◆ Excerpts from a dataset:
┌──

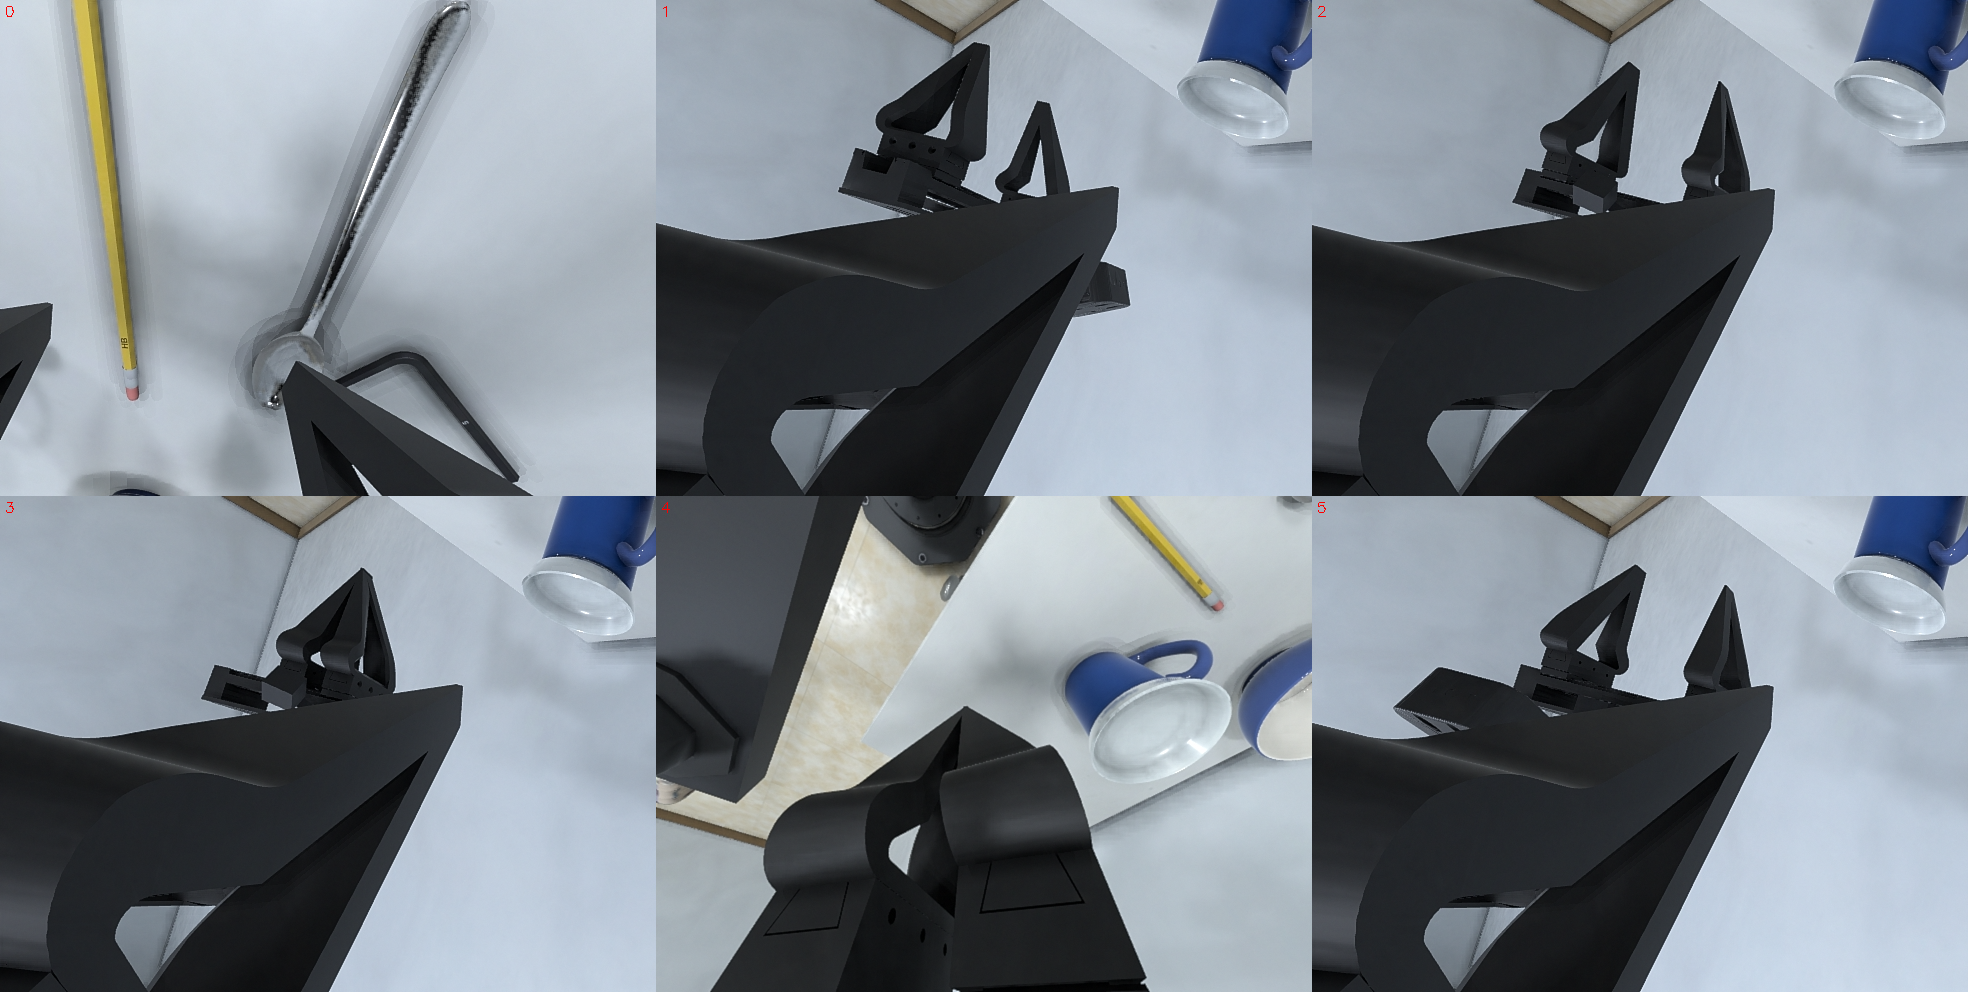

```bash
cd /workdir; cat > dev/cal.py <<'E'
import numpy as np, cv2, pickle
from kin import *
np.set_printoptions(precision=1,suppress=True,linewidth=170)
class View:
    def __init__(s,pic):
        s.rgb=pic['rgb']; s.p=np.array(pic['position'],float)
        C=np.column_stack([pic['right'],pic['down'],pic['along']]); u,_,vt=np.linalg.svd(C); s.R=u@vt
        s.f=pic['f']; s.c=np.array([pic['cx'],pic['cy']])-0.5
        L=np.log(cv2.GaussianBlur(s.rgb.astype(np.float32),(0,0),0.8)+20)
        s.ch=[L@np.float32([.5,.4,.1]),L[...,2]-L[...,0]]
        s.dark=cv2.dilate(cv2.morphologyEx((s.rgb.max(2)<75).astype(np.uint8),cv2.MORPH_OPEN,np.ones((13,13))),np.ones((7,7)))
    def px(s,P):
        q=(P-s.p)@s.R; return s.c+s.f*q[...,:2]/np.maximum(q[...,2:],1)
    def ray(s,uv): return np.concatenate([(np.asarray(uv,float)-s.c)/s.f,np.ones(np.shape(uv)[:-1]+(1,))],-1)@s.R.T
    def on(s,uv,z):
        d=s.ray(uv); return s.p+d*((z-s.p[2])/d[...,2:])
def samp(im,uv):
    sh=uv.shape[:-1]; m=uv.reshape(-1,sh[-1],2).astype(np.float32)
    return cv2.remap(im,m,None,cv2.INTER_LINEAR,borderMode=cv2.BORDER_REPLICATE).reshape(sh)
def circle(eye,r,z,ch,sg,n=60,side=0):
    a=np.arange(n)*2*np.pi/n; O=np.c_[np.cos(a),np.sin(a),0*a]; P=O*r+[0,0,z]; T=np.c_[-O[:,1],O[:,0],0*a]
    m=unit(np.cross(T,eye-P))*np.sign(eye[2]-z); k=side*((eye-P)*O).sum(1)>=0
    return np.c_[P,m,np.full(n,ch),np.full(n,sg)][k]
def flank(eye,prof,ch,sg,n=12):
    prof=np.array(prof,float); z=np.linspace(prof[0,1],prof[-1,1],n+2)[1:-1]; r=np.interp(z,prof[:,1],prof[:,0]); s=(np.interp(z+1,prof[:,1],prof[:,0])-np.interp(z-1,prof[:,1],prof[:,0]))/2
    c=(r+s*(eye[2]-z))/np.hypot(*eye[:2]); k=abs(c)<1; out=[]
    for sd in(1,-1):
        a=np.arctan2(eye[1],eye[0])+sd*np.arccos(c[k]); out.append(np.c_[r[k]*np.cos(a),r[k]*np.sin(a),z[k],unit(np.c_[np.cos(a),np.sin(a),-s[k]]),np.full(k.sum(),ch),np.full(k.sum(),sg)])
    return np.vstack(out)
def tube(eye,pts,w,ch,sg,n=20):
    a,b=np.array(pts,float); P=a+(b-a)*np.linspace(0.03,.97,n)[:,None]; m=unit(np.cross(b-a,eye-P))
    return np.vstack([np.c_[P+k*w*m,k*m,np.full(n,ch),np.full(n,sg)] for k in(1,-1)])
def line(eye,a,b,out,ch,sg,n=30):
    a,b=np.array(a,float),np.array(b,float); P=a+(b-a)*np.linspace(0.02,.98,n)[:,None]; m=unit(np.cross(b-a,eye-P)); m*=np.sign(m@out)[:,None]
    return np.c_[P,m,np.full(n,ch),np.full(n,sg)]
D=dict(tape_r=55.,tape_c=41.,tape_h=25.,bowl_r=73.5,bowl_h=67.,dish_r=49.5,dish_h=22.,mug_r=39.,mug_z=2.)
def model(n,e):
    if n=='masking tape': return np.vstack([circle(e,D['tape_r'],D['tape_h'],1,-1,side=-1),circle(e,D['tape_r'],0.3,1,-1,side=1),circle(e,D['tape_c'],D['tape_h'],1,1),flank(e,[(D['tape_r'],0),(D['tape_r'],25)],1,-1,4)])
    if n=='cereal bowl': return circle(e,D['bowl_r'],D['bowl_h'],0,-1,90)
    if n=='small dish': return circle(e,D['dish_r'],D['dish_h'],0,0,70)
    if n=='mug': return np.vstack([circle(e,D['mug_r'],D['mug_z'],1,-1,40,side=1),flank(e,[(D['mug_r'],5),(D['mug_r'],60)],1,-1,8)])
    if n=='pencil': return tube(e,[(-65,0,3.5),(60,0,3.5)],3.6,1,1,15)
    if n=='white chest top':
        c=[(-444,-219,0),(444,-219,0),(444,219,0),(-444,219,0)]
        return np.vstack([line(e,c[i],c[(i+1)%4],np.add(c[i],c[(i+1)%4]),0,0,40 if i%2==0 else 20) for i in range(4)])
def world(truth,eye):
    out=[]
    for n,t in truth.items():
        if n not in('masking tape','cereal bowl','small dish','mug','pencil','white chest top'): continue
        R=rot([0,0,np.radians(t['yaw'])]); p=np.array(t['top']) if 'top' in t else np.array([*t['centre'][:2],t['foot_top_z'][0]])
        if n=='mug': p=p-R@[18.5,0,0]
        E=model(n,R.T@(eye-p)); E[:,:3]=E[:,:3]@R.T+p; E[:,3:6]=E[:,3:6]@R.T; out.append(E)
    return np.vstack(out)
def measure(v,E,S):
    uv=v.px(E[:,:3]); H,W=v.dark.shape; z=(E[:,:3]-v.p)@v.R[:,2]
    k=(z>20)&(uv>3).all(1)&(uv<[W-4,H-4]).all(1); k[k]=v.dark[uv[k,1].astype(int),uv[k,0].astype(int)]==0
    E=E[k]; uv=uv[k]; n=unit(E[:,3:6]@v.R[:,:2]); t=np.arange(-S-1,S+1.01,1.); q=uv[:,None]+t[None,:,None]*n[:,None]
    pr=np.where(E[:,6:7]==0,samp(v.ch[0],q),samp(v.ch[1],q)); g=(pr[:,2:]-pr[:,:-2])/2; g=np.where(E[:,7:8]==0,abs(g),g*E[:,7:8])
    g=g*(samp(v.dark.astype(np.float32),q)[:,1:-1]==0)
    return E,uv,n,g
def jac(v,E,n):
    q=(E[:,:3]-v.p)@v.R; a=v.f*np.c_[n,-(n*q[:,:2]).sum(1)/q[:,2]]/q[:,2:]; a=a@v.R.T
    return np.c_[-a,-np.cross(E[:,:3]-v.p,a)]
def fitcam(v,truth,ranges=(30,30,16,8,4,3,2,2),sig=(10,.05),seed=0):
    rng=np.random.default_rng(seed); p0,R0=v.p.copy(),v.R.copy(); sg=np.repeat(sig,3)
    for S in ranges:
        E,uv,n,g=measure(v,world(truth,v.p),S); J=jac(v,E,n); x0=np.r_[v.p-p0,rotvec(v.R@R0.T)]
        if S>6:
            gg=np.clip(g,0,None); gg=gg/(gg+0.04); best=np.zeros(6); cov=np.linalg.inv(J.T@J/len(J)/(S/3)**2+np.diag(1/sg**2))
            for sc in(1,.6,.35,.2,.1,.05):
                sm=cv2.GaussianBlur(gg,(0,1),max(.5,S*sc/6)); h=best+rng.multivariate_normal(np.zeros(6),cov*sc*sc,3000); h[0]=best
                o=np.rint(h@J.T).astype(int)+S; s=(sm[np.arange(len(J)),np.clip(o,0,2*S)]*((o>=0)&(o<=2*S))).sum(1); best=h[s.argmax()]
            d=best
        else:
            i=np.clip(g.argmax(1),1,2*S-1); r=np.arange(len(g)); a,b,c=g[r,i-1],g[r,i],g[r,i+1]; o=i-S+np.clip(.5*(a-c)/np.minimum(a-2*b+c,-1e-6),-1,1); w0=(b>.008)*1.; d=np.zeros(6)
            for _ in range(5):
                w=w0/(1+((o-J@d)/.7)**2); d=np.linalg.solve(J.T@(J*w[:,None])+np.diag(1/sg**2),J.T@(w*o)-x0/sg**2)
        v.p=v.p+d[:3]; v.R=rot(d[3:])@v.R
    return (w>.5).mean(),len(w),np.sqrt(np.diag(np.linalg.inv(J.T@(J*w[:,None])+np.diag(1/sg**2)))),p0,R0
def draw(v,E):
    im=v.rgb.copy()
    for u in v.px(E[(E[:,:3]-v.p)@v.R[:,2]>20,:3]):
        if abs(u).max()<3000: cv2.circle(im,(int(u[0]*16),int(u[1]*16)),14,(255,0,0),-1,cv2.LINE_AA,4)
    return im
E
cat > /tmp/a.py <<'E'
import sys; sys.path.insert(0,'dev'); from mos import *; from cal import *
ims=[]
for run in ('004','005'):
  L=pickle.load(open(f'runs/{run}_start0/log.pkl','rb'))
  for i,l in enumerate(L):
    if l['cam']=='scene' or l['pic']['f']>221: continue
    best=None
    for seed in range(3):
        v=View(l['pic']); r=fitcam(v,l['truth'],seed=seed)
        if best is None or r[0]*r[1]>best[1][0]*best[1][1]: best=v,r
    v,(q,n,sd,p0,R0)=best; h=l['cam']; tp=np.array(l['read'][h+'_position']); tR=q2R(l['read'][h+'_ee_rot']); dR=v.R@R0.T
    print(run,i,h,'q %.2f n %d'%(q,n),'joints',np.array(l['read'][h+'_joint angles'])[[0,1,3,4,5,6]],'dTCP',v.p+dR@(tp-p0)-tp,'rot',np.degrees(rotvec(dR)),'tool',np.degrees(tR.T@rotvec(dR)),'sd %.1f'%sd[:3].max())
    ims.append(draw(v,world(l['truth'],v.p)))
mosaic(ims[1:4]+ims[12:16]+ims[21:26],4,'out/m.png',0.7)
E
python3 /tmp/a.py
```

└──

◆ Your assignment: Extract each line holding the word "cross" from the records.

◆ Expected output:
    m=unit(np.cross(T,eye-P))*np.sign(eye[2]-z); k=side*((eye-P)*O).sum(1)>=0
    a,b=np.array(pts,float); P=a+(b-a)*np.linspace(0.03,.97,n)[:,None]; m=unit(np.cross(b-a,eye-P))
    a,b=np.array(a,float),np.array(b,float); P=a+(b-a)*np.linspace(0.02,.98,n)[:,None]; m=unit(np.cross(b-a,eye-P)); m*=np.sign(m@out)[:,None]
    return np.c_[-a,-np.cross(E[:,:3]-v.p,a)]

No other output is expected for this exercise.